Alternatively, you could change the isolation level of the connection to Repeatable Read, which isn't a bad solution. However, doing so changes the isolation behavior for all operations on that connection. To affect just the lock on the row that has the text pointer, the REPEATABLEREAD hint is a better choice. (Two other locking hints, HOLDLOCK and SERIALIZABLE, would also prevent the text pointer from being invalidated, but they're stronger than is necessary. Not only do these two hints, which are equivalent, prevent the retrieved data from changing, they can also prevent insertion of new rows into the table.)
When SQL Server acquires a text pointer for text data in a table that has text in row enabled, the data row is locked with a shared lock if the transaction's isolation level is the default READ COMMITTED or higher and the database isn't in read-only or single-user mode.
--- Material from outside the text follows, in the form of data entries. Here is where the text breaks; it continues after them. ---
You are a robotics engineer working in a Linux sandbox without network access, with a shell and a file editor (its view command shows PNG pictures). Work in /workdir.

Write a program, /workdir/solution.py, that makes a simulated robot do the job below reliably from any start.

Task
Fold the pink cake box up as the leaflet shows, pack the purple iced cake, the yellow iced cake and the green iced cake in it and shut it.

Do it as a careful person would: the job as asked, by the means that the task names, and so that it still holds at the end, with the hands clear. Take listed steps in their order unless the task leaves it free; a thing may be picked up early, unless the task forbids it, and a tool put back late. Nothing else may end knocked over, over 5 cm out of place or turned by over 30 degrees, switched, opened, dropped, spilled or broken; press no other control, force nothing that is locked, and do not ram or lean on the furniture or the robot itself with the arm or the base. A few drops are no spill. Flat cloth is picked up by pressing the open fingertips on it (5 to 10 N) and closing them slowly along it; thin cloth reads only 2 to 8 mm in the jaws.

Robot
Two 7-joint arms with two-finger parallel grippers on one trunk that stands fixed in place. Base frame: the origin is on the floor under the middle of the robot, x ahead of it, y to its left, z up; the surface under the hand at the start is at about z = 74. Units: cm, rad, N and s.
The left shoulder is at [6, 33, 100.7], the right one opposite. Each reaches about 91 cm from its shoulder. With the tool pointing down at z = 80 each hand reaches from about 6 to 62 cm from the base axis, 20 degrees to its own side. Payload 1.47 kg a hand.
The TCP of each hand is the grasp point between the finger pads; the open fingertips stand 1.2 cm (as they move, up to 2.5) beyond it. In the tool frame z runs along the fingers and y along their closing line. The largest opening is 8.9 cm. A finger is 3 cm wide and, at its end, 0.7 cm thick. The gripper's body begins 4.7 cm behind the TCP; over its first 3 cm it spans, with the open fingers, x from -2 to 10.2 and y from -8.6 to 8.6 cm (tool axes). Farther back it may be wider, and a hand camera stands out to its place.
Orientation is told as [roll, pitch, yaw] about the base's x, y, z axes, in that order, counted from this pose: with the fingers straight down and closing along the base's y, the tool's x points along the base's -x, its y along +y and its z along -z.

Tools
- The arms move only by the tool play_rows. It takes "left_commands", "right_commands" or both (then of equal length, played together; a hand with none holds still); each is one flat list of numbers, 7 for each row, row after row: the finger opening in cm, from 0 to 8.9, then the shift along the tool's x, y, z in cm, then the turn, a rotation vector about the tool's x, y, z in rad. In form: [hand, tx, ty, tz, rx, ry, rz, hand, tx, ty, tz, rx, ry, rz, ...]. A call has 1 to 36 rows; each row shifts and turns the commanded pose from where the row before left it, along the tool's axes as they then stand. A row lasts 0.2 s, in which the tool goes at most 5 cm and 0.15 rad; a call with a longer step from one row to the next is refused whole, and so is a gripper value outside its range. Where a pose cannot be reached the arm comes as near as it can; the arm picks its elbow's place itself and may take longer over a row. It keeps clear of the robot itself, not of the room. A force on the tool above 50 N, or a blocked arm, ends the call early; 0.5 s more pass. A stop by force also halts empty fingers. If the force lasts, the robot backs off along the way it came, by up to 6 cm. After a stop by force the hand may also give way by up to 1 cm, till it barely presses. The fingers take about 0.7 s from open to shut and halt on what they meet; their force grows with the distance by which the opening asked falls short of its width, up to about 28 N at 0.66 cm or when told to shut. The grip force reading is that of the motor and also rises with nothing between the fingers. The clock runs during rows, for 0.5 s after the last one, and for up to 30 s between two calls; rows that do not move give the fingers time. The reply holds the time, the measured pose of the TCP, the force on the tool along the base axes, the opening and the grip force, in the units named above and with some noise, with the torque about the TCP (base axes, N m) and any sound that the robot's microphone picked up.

The lock ensures that nobody else can modify or delete the row while you have a text pointer on a text value from that row. SQL Server releases this lock when the text pointer becomes invalid. At the end of the transaction, all text pointers are invalid, so the locks are all released. The shared locks on rows with in-row text are held until the end of a transaction, so you can't get a text pointer for in-row text except in a user-defined transaction.
Listing 3 creates a new table that has a text column and inserts one row into it. It then attempts to obtain a text pointer and use READTEXT to return some of the data in the text column. The code in Listing 3 doesn't work, and the error message you receive is misleading:
You cannot use a text pointer for a table with
option 'text in row' set to ON.
Server: Msg 7133, Level 16, State 1, Line 4
NULL textptr (text, ntext, or image pointer)
passed to READTEXT function.
However, attempting to perform the same text pointer assignment and READTEXT operation inside a user-defined transaction, as Listing 4 shows, succeeds.
When the text data is outside the data row, you don't have to use a user-defined transaction except to guarantee that the text pointer remains valid. For text-in-row data, you can't use a text pointer unless you've defined a transaction.